Seit 2013 wurden in Hamburg insgesamt 21 Wolfsnachweise eindeutig bestätigt. Die Tiere wandern meist durch die Stadt, etablierte Rudel gibt es in Hamburg nicht.
Sind Wölfe gefährlich für Menschen?
Wölfe gelten als scheu und weichen Menschen in der Regel aus. Vor allem Jungtiere können jedoch neugierig auf Menschen reagieren. Übergriffe auf Menschen sind sehr selten, sollten aber ernst genommen werden.
Was passiert nun mit dem eingefangenen Wolf?
Der Wolf wurde einem Jäger übergeben. Für die weiteren Schritte ist die Hamburger Umweltbehörde zuständig.
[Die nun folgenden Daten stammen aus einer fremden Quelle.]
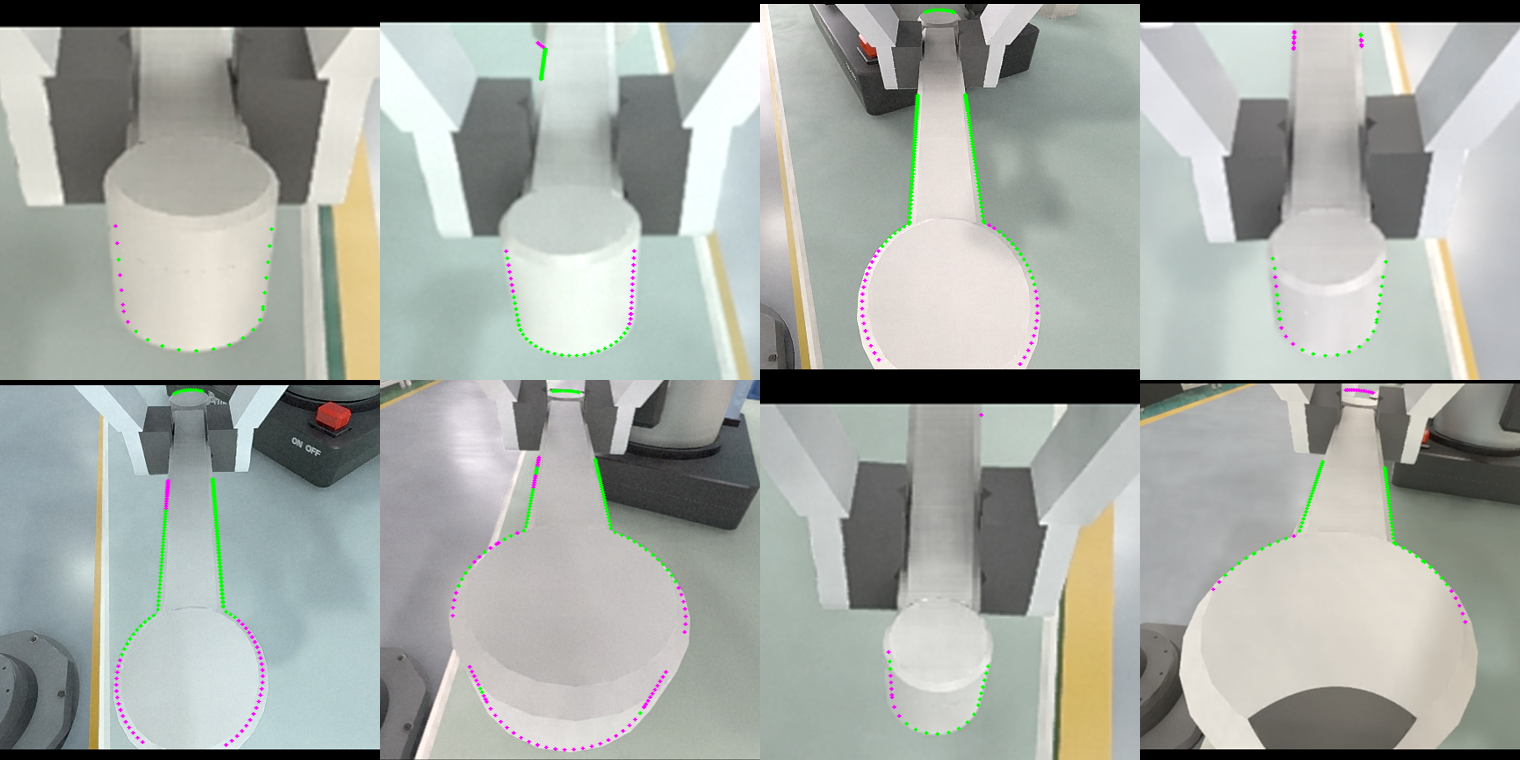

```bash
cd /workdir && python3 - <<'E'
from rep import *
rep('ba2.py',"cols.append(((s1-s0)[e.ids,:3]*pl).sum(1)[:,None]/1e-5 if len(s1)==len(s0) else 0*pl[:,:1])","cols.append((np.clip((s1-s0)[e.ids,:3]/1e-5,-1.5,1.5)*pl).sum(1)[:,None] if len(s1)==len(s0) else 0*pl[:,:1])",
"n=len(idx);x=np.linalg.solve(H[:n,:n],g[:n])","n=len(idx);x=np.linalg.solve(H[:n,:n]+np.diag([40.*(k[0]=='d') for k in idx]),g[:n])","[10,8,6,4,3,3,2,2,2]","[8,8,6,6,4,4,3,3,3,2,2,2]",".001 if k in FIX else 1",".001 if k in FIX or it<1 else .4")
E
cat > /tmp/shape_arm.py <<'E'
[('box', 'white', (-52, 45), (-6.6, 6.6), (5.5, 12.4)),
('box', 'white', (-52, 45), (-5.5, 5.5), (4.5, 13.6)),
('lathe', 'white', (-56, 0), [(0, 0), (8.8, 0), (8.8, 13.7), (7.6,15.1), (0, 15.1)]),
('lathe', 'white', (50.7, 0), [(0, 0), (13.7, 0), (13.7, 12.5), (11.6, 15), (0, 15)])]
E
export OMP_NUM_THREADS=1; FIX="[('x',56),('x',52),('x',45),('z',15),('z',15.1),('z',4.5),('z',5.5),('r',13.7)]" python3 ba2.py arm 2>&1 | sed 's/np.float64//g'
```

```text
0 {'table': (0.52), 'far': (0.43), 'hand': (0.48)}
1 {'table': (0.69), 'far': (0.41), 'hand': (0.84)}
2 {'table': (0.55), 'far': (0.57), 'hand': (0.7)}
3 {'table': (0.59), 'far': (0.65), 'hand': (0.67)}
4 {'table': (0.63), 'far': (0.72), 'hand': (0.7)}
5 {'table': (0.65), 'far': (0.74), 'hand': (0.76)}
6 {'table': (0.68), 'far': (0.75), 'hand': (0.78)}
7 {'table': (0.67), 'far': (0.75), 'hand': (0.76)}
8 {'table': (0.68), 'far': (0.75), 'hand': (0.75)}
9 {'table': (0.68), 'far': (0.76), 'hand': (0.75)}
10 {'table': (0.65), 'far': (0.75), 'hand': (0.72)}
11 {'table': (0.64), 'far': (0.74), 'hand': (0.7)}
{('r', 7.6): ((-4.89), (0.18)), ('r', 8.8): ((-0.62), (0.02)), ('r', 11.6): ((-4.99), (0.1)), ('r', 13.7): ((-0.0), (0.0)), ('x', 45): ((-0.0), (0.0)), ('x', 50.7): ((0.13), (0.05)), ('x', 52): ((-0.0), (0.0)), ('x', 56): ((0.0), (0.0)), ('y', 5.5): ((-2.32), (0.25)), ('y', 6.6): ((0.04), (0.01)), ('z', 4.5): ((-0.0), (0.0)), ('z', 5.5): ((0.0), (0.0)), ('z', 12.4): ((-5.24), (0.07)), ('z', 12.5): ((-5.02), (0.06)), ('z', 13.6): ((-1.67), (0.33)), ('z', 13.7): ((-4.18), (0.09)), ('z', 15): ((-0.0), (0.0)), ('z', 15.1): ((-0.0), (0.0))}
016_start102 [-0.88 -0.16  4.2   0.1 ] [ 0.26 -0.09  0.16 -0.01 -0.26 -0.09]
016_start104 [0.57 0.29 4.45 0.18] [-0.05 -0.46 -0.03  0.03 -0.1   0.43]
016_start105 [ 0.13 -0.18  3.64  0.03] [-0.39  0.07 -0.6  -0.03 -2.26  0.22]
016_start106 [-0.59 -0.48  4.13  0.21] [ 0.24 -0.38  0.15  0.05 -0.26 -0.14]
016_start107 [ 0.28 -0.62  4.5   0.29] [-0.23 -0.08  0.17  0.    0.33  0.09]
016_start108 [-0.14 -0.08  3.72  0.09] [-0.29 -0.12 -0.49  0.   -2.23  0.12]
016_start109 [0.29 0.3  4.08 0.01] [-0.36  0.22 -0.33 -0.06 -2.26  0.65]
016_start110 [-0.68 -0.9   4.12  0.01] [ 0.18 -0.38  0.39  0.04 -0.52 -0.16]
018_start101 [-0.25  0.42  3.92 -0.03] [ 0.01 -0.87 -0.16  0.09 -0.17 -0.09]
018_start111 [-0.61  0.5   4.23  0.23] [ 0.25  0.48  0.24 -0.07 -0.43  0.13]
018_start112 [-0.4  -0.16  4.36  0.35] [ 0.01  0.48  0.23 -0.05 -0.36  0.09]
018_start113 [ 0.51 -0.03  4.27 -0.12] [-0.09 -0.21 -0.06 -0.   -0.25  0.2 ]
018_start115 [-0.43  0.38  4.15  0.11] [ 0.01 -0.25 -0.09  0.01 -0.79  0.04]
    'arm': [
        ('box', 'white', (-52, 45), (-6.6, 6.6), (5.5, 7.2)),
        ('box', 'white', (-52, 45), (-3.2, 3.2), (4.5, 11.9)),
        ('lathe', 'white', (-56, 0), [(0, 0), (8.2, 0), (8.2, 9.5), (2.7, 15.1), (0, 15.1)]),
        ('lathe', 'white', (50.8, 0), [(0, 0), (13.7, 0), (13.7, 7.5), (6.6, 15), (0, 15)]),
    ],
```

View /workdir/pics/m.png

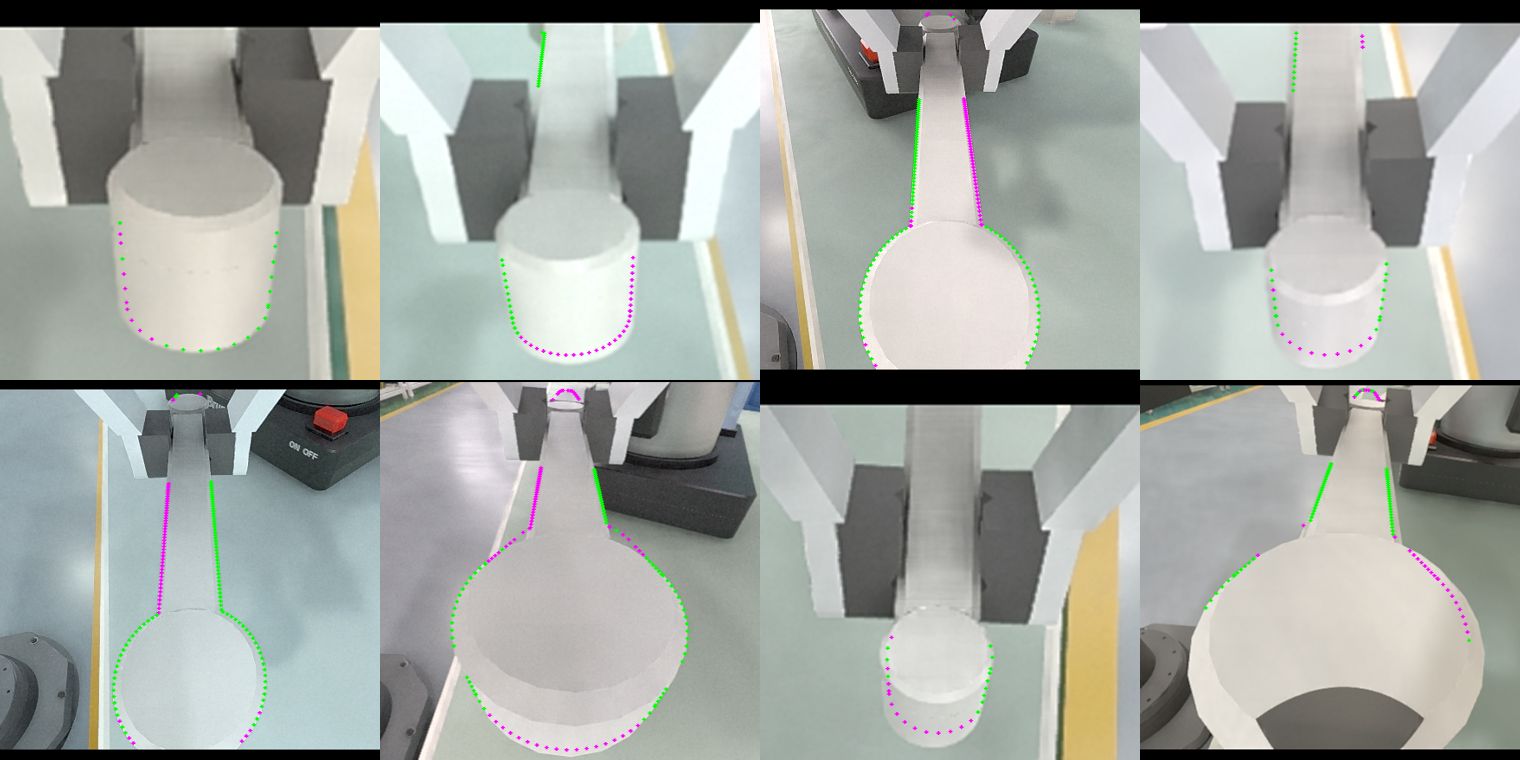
Die Entscheidung über das weitere Vorgehen wird auf Grundlage tiermedizinischer und naturschutzfachlicher Bewertungen getroffen.
Fazit
Der Wolf Hamburg-Vorfall vom 30. März 2026 zeigt eindrücklich, dass die Rückkehr der Wölfe nach Deutschland auch in Großstädten zu Konfliktsituationen führen kann. Der junge Wolf, der seit dem Wochenende durch Hamburg irrte, verletzte eine Frau schwer, bevor er von der Polizei am Jungfernstieg aus der Binnenalster geborgen wurde. Der Einsatz verdeutlicht die Herausforderungen im Umgang mit Wildtieren im urbanen Raum.
Obwohl Wölfe normalerweise scheu sind und Menschen meiden, können junge, unerfahrene Tiere ein abweichendes Verhalten zeigen. Die Sichtungen seit 2013 und die steigenden Nachweise in Hamburg belegen, dass Wölfe zunehmend auch städtische Gebiete durchqueren. Umso wichtiger ist es, dass Bürger wissen, wie sie sich bei einer Begegnung verhalten sollen.
Die zuständige Umweltbehörde muss nun entscheiden, wie mit dem eingefangenen Tier verfahren wird. Der Fall wirft grundsätzliche Fragen zur Koexistenz von Mensch und Wolf in dicht besiedelten Regionen auf. Experten betonen dabei, dass Fütterungsverbote und klare Verhaltensregeln essentiell sind, um Wölfe nicht an menschliche Nähe zu gewöhnen.